Life After Death: Volume 7
It’s never easy to say goodbye to favorite characters on a television show. The Walking Dead developed a reputation—every character fans felt deeply for in one way or another met a ghastly, gruesome death. We don’t just miss the characters, though. The actors behind the fallen survivors are talented, caring people who get pigeon-holed into this one moment in their career. Many have gone on to do amazing things since. It’s time we took a look back at some of the show’s more memorable deceased characters and played catch-up with the actors who brought them to life.
Life After Death: Volume 7
By R.C. Murphy
Unfortunately, the reality during an apocalyptic scenario is that most people will not make it far with their families intact—these solo folks tend to fall to the wayside on the show quite often. During season one, when some characters left they just drove off and were never heard from again. Others were dropped on the roadside and everyone else drove off. And some were so well obliterated, the wind had nothing to scatter once the embers cooled. Here’s a look at some original TWD survivors.
We didn’t get to know much about Jim beyond he was good with vehicles and lost his entire family to the walkers before Rick left the hospital. Jim was bitten trying to save Amy. Succumbing to the infection, the gang left him beside the freeway on the way to the CDC. His death set the tone for every other, “Hey, we can save them,” moment until now on the show. And that tone is, it’s pretty hopeless. To survive, the actively infected must be separated from the crew.
Andrew Rothenberg is always a welcome face on the screen, even when he’s playing a not-so-nice guy. As Jim, he had a few shining moments to impart some survivor’s wisdom to the others. After leaving TWD, he went on to guest star on shows like Person of Interest, Elementary, Blue Bloods, and most recently, The Good Wife. Rothenberg had a regular role on Mob City as Eddy Sanderson. He’s also returned to the stage with roles in Road Show, Mourning the Living and a couple others. Occasionally, Andrew attends conventions with his True Blood and TWD co-stars. His next projects are Revelers and season two for the web series Miss Teri.

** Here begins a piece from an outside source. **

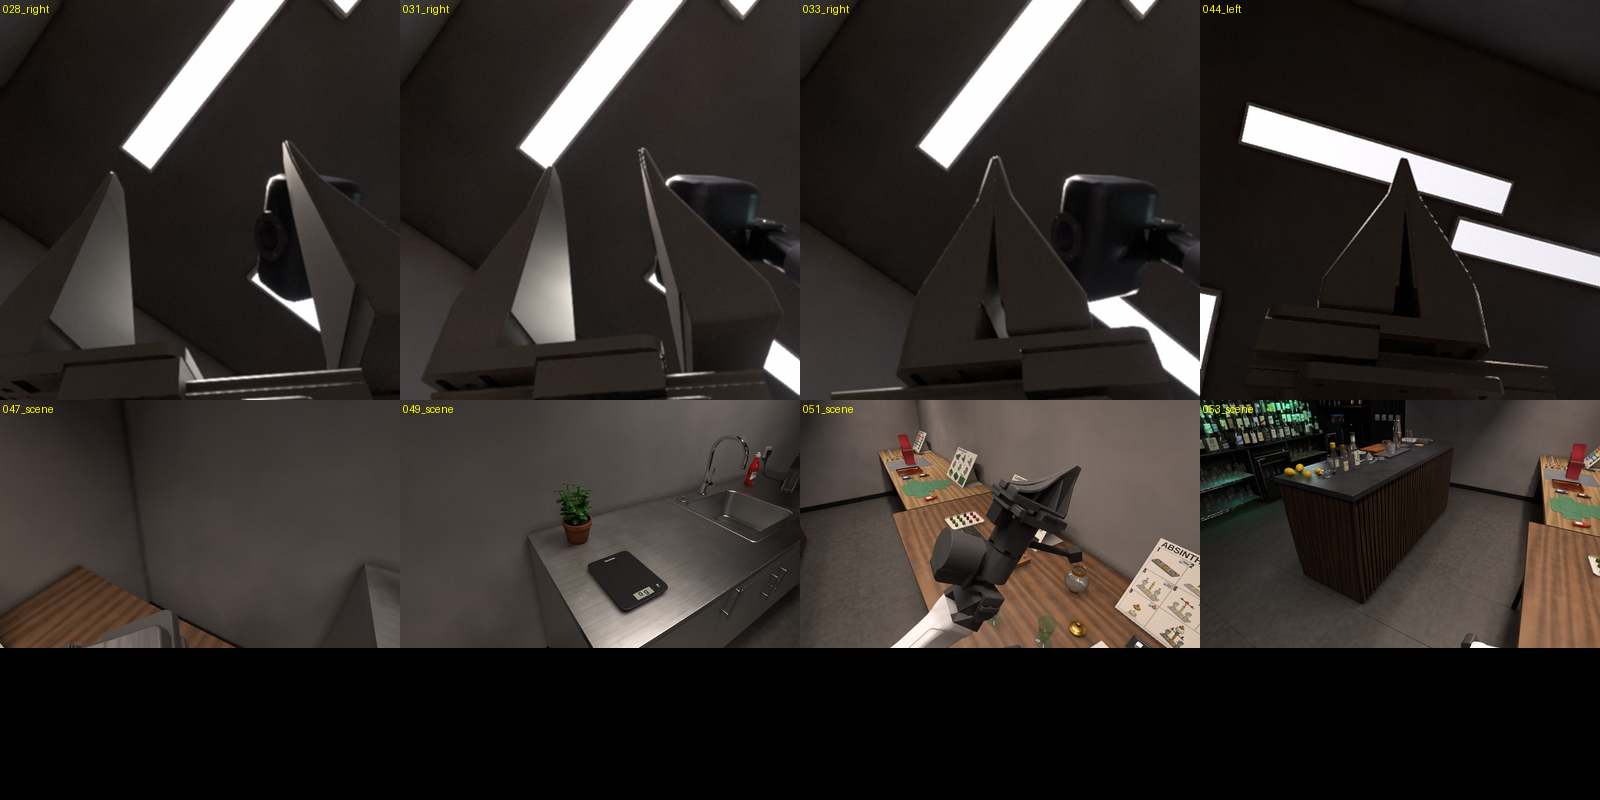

Jacqui may still be one of the bravest characters on the show, though she didn’t survive the first season. She fully understood the situation—the world wouldn’t magically fix itself, she didn’t have the raw strength to live on the land indefinitely, and she certainly did not have the mental capacity to constantly kill to survive. Instead of a slow, painful death, she opted to go out on her terms and in a way which guaranteed peace.
Jeryl Prescott Sales brought heart to original survivor group. Something nearly impossible to do with such a compacted season to tell a huge story. She may not have been front and center, but she was there supporting her costars and stole a few scenes, especially the moments around Jim’s infection and later when they abandoned him to die alone. Post-TWD, Jeryl wrote, directed, produced, and starred in Stand Down Soldier. She’s filmed a few other film projects, including Get a Job, The Cold Descent with Tony Todd, and The Birth of a Nation, which releases on October 7th. Jeryl also guest starred on Castle, Revolution, and Modern Family, while finding reoccurring roles on Ray Donovan, Powers, and Film Lab Presents. This summer, she participated in a charity beach volleyball match on NBC to support St. Jude’s.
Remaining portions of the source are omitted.